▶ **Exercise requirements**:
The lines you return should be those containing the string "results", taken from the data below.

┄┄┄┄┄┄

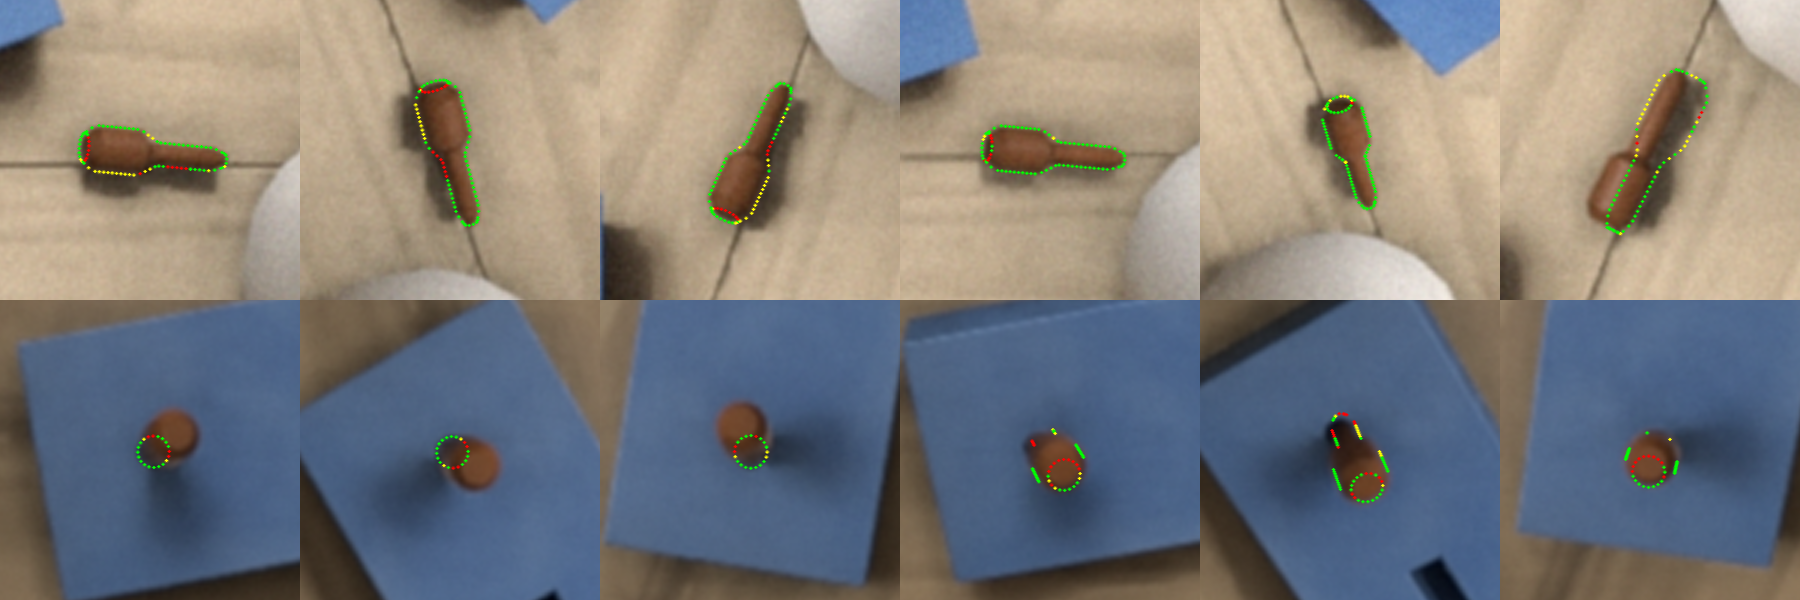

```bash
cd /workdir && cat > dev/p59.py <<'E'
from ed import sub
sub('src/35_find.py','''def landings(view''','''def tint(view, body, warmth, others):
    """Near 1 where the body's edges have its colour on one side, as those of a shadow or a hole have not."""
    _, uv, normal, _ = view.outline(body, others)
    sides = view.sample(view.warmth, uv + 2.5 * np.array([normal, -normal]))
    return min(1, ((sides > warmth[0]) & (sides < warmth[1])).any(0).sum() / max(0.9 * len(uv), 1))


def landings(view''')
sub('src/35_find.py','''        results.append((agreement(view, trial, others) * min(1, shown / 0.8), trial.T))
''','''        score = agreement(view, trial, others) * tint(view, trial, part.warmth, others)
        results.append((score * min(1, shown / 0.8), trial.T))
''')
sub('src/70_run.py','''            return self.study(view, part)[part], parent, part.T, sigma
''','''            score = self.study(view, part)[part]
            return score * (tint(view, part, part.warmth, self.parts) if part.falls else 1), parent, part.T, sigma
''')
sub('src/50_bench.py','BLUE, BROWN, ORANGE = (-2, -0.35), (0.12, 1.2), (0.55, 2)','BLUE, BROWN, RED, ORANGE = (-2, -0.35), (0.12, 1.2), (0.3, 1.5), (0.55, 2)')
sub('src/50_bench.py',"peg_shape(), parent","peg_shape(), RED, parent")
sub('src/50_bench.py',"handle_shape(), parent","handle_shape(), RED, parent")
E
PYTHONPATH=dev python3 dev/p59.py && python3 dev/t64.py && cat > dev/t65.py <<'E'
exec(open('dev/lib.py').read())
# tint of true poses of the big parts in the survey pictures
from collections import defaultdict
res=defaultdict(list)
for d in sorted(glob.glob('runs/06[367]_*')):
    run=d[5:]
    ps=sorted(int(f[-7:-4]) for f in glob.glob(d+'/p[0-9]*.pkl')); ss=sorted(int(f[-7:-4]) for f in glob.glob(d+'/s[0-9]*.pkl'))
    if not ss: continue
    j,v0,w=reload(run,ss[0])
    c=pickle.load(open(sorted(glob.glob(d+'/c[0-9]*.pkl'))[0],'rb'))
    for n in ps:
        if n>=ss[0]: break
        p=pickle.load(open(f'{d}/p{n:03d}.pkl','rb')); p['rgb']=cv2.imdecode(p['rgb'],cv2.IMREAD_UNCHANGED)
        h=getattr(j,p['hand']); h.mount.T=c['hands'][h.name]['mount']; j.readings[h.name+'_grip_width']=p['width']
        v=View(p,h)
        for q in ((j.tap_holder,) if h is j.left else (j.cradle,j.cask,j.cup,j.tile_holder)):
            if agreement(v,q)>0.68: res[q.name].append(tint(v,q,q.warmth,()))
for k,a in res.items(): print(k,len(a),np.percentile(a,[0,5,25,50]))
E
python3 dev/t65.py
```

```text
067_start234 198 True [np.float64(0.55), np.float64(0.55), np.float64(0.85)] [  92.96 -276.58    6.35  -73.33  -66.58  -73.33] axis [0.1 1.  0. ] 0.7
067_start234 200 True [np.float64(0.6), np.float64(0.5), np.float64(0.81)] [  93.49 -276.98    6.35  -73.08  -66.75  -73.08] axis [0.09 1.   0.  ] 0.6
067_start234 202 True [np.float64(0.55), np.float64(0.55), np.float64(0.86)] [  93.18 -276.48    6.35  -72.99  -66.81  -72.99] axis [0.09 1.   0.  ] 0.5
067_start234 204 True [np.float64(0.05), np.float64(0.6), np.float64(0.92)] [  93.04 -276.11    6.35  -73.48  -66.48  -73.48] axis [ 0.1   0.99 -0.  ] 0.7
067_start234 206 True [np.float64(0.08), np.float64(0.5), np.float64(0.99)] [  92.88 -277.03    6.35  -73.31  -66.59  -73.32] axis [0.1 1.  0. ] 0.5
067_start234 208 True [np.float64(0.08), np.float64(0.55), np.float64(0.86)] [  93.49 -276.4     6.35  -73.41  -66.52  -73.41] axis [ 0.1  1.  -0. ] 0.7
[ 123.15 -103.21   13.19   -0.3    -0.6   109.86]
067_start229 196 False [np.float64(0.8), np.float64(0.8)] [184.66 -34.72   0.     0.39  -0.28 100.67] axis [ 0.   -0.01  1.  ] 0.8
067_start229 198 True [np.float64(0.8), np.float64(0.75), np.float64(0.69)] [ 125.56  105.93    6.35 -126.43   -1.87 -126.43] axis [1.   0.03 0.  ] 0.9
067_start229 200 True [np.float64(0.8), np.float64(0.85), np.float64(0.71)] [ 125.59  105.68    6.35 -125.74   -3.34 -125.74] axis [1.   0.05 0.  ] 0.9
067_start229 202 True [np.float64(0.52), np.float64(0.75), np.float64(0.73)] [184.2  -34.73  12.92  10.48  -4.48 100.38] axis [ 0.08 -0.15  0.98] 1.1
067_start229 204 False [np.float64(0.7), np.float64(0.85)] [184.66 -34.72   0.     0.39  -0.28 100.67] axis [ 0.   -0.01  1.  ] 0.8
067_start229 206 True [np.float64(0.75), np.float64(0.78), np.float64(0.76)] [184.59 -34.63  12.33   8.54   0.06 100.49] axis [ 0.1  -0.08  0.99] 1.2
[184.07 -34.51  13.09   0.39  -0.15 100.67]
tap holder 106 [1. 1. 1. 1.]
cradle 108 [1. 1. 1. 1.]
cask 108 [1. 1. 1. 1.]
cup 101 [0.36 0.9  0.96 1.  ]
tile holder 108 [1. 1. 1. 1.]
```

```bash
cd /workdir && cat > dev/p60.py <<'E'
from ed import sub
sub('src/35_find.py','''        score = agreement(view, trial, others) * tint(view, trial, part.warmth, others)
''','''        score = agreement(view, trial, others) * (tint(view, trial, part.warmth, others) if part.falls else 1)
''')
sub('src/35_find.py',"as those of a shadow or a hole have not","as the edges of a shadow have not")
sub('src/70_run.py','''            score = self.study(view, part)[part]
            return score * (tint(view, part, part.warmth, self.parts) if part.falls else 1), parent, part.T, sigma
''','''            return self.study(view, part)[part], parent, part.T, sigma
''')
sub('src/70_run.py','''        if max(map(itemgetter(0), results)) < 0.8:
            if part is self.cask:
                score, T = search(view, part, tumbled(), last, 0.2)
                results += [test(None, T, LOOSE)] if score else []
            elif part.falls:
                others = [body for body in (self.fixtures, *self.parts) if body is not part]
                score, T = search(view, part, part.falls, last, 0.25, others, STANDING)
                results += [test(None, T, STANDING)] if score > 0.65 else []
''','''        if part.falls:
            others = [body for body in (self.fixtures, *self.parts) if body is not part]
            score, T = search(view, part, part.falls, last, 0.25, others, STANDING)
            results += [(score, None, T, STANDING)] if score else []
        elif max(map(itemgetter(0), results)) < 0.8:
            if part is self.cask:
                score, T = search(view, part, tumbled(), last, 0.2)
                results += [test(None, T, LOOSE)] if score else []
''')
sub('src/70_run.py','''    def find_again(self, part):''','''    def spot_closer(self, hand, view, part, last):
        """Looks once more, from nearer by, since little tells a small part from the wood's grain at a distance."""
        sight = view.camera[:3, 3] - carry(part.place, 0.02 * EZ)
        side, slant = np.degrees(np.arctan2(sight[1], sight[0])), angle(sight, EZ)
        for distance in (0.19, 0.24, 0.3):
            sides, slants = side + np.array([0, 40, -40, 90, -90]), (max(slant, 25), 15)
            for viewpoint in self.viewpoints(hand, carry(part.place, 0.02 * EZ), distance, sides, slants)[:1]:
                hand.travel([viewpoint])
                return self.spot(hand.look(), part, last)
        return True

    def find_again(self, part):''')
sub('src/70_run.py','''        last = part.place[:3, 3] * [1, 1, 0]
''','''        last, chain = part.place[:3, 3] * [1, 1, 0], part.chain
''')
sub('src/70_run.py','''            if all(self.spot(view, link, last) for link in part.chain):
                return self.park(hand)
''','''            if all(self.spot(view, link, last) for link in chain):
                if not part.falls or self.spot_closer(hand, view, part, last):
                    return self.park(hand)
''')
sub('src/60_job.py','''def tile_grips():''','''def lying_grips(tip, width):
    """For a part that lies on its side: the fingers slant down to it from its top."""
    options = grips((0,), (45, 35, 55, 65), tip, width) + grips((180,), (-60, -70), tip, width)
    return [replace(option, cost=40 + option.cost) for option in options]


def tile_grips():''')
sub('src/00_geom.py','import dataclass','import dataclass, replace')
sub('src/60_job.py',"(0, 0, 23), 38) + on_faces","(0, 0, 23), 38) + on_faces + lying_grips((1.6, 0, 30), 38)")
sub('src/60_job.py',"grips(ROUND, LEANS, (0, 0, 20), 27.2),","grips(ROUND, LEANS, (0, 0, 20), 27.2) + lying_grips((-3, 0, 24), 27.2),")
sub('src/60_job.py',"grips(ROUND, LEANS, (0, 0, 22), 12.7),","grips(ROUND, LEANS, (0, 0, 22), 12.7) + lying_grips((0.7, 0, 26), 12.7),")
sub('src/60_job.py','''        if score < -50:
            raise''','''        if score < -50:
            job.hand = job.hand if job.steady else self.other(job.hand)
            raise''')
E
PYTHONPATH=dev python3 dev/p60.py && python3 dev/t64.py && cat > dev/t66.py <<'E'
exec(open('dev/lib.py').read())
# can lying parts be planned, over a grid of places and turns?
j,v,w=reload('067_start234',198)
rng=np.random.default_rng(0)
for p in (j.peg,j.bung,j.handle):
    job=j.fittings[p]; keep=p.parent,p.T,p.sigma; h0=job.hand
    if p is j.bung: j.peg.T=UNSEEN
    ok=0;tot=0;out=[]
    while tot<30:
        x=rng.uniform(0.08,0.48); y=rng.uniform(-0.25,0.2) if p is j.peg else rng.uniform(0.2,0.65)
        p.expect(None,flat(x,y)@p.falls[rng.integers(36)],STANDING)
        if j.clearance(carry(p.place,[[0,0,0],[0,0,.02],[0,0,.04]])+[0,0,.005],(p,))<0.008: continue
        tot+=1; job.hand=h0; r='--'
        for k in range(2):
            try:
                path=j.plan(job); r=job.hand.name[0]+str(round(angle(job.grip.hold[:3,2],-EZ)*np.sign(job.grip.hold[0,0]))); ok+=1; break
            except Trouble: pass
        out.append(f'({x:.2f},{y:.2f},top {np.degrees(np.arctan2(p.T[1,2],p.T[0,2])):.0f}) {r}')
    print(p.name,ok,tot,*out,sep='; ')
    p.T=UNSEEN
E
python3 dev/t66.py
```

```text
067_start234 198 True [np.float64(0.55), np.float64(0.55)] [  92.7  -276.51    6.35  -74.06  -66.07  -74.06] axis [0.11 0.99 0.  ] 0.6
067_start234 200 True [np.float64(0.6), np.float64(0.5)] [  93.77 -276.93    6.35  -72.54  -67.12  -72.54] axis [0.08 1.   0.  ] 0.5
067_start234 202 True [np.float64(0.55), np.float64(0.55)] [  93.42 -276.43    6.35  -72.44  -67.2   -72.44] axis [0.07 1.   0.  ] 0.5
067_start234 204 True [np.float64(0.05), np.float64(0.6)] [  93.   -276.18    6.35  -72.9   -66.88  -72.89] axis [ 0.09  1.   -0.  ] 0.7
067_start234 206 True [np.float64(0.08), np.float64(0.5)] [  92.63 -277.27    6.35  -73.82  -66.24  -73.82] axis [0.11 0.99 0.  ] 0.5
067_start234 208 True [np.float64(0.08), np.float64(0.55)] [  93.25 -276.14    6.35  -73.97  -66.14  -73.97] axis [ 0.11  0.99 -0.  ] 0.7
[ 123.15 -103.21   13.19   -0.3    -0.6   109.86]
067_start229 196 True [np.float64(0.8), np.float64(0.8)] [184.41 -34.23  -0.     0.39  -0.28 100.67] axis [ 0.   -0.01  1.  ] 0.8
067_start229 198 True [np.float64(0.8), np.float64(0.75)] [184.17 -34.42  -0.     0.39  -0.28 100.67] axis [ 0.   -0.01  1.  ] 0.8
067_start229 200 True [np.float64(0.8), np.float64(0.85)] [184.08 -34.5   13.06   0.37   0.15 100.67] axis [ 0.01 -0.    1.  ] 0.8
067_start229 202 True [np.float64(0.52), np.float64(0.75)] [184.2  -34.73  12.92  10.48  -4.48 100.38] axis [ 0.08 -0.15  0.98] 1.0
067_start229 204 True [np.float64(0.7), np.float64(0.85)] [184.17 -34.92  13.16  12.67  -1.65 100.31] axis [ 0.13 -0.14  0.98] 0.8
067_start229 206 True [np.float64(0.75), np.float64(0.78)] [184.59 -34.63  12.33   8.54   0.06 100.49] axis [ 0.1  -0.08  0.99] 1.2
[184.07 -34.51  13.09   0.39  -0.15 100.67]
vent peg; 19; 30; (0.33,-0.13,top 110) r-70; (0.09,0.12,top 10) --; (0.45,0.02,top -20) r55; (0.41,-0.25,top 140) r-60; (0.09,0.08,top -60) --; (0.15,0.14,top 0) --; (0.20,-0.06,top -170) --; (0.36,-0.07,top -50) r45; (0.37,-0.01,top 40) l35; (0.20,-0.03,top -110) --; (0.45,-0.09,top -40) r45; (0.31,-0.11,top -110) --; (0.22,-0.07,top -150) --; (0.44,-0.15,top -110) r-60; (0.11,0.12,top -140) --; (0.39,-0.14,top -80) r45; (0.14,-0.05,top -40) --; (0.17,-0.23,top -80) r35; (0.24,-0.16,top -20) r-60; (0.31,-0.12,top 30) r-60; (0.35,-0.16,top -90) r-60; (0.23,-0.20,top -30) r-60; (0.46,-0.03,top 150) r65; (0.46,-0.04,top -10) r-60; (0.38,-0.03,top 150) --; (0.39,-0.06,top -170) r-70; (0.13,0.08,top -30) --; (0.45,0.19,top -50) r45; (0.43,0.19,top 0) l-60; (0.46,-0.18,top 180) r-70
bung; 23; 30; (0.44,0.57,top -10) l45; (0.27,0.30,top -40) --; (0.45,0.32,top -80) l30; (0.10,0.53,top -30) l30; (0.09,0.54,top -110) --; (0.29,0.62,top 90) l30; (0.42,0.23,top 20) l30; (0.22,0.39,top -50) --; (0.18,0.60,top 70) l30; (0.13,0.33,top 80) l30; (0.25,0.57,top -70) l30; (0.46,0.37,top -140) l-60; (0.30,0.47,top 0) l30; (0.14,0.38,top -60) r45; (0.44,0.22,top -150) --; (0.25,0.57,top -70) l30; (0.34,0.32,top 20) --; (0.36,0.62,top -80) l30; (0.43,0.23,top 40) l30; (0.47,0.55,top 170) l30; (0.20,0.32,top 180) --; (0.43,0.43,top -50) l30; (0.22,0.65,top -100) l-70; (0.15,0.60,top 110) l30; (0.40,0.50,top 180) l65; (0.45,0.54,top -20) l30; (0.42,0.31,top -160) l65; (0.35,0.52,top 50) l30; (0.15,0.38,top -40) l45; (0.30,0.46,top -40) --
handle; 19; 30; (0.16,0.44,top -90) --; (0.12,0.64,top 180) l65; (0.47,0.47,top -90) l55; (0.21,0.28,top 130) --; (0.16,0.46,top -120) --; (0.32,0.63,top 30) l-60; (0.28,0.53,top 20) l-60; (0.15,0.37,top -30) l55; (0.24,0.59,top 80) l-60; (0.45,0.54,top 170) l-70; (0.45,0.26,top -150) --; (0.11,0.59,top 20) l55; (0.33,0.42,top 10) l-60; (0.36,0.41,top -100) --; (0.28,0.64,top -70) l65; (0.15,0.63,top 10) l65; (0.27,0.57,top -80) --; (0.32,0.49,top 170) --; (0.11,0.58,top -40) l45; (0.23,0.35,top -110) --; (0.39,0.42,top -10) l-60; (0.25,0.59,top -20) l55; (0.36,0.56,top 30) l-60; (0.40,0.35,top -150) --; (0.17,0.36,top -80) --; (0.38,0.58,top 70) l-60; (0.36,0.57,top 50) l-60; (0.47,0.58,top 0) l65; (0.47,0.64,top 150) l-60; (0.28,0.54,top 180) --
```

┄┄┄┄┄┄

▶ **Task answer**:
sub('src/35_find.py','''        results.append((agreement(view, trial, others) * min(1, shown / 0.8), trial.T))
        results.append((score * min(1, shown / 0.8), trial.T))
sub('src/70_run.py','''        if max(map(itemgetter(0), results)) < 0.8:
                results += [test(None, T, LOOSE)] if score else []
                results += [test(None, T, STANDING)] if score > 0.65 else []
            results += [(score, None, T, STANDING)] if score else []
        elif max(map(itemgetter(0), results)) < 0.8:
                results += [test(None, T, LOOSE)] if score else []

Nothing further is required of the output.